Apple's latest iPhone lineup was a hit during the holidays

It helped the company hit an all-time quarterly revenue record.

We're not very far into 2020, but Apple is starting the year off with some strong financials. The company's Q1 2020 earnings release just crossed the wire, and the numbers here are significant: Apple reported a total of $91.8 billion in quarterly revenue, setting new all-time quarterly record in the process. As usual, iPhone sales ($55.9 billion) and Apple's services ($12.7 billion) were among the most notable contributors to the company's growth, but it's worth taking a closer look at what worked in Apple's favor going into 2020.

After all, Apple published an unusually harrowing earnings report around this time last year. iPhone sales had tanked mostly thanks to weak demand in China, which prompted the company to dial down its revenue guidance down around $5 billion. (The last time Apple had to pull off that maneuver was about 15 years ago.) Sure, the company still generated a total of $84.3 billion, but it was still a notable miss considering Apple was obviously hoping for another record-breaking quarter. So, what was different going into 2020?

iPhone 11 Pro

Better iPhones

The iPhone XR, XS and XS Max were good phones, but the 11, 11 Pro and 11 Pro Max wound up being more potent upgrades than we had expected. Battery life improvements, faster performance improved cameras — all of these contributed to devices that were likely easier to move than the models that came before it.

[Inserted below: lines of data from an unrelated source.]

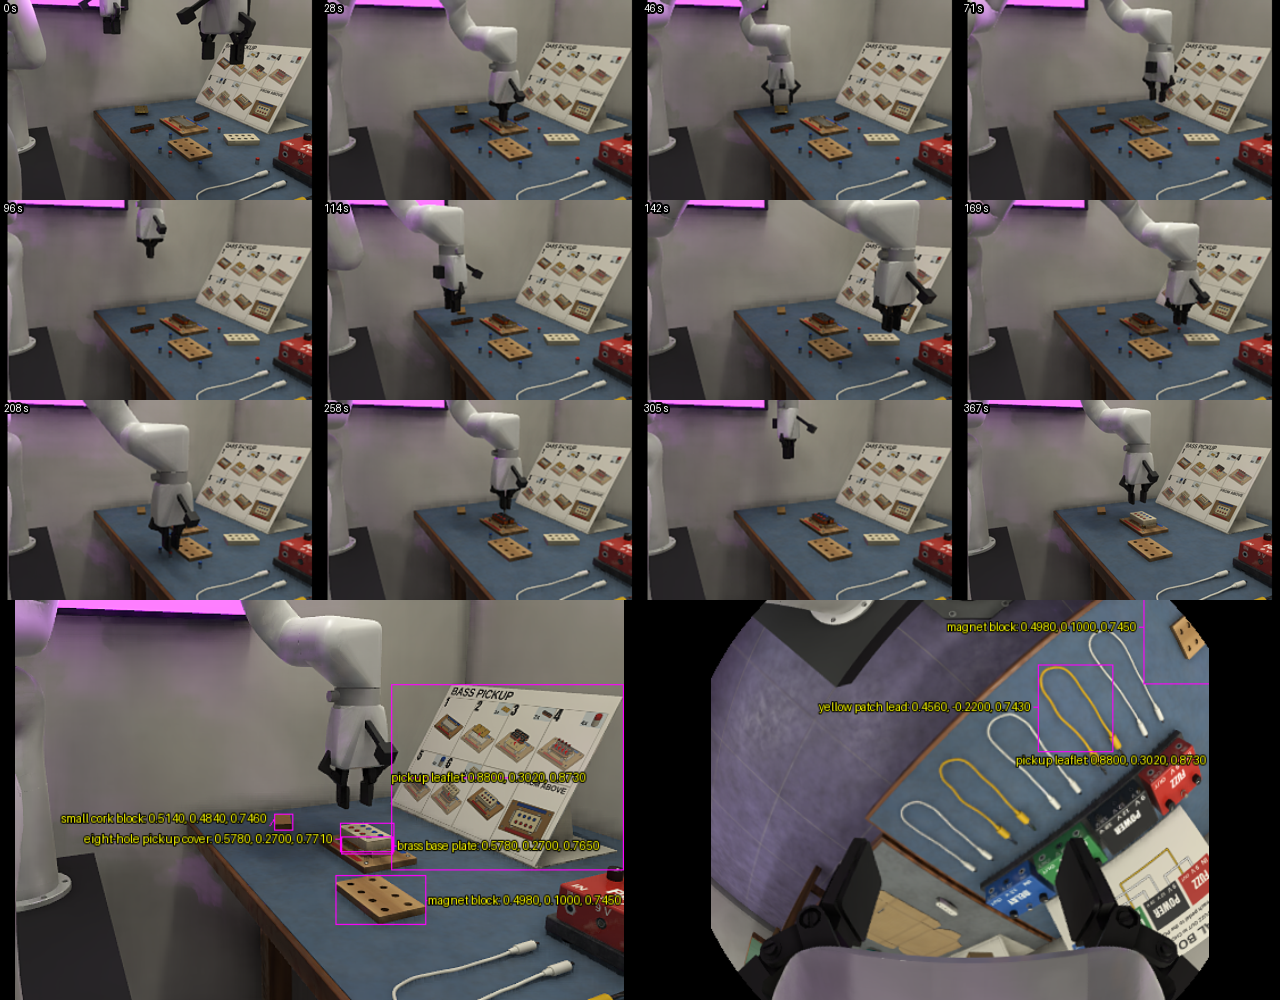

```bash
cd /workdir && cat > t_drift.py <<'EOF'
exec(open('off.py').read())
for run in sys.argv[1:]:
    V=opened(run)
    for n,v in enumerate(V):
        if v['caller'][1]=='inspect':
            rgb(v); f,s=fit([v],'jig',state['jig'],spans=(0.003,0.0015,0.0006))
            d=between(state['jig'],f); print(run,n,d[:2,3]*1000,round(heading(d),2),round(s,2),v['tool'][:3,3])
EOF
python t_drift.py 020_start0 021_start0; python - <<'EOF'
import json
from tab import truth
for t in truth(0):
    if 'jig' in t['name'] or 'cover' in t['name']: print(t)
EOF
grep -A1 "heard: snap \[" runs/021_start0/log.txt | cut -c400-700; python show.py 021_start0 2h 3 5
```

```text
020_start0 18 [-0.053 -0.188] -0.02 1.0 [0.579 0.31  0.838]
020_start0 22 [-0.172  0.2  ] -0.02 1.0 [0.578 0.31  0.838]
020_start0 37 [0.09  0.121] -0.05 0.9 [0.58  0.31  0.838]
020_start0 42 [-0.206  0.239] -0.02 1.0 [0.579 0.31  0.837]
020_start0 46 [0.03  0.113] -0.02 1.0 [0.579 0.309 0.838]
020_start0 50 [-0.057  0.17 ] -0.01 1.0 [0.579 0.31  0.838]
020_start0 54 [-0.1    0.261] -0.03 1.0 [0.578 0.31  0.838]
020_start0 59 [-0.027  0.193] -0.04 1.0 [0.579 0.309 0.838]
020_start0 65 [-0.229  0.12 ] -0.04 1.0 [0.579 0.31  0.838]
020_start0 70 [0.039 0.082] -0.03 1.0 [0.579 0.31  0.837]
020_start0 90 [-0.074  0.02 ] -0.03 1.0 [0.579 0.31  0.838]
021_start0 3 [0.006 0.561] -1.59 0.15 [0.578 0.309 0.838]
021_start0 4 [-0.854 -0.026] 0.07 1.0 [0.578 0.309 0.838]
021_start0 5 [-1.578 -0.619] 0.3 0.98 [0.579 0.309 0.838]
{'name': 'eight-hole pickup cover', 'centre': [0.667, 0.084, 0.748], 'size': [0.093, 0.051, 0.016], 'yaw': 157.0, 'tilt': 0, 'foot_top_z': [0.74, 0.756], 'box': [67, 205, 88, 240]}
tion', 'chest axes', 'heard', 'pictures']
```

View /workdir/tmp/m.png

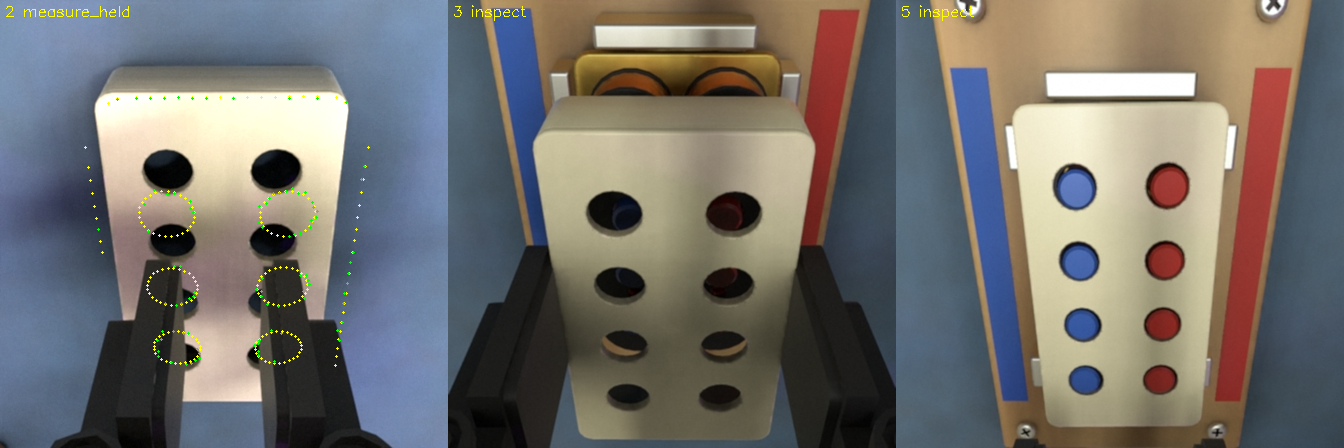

As of November 2018, Apple no longer discloses how many iPhones (not to mention iPads and Macs) it sells in a given quarter, so it's difficult to get a sense of how many iPhone 11-series devices the company sold compared to other models. Still, CEO Tim Cook cited "strong demand" for the iPhone 11 and 11 Pro as the biggest reason for this earnings win, so these new models clearly blew the old ones out of the water. In fact, Apple reported the most iPhone sales revenue since in a holiday quarter since the iPhone X launched over two years ago, thanks mostly to the standard iPhone 11.

The rest of Apple's hardware story this quarter was a mixed bag: Its combined Wearables and Home segment surged 37 percent year-over-year, presumably fueled by the Apple Watch and the company's slate of wireless headphones. (While it gets lumped into the same basket as those other devices, it's hard to imagine the HomePod making much of a financial dent this time.) Meanwhile, Mac and iPad sales sagged this quarter -- looks like the pricey revamps and refreshed basic models didn't move the needle much during the holidays. That's fine, though: Apple's success still hinges on the iPhone, and the company's work on those 2019 models clearly paid off.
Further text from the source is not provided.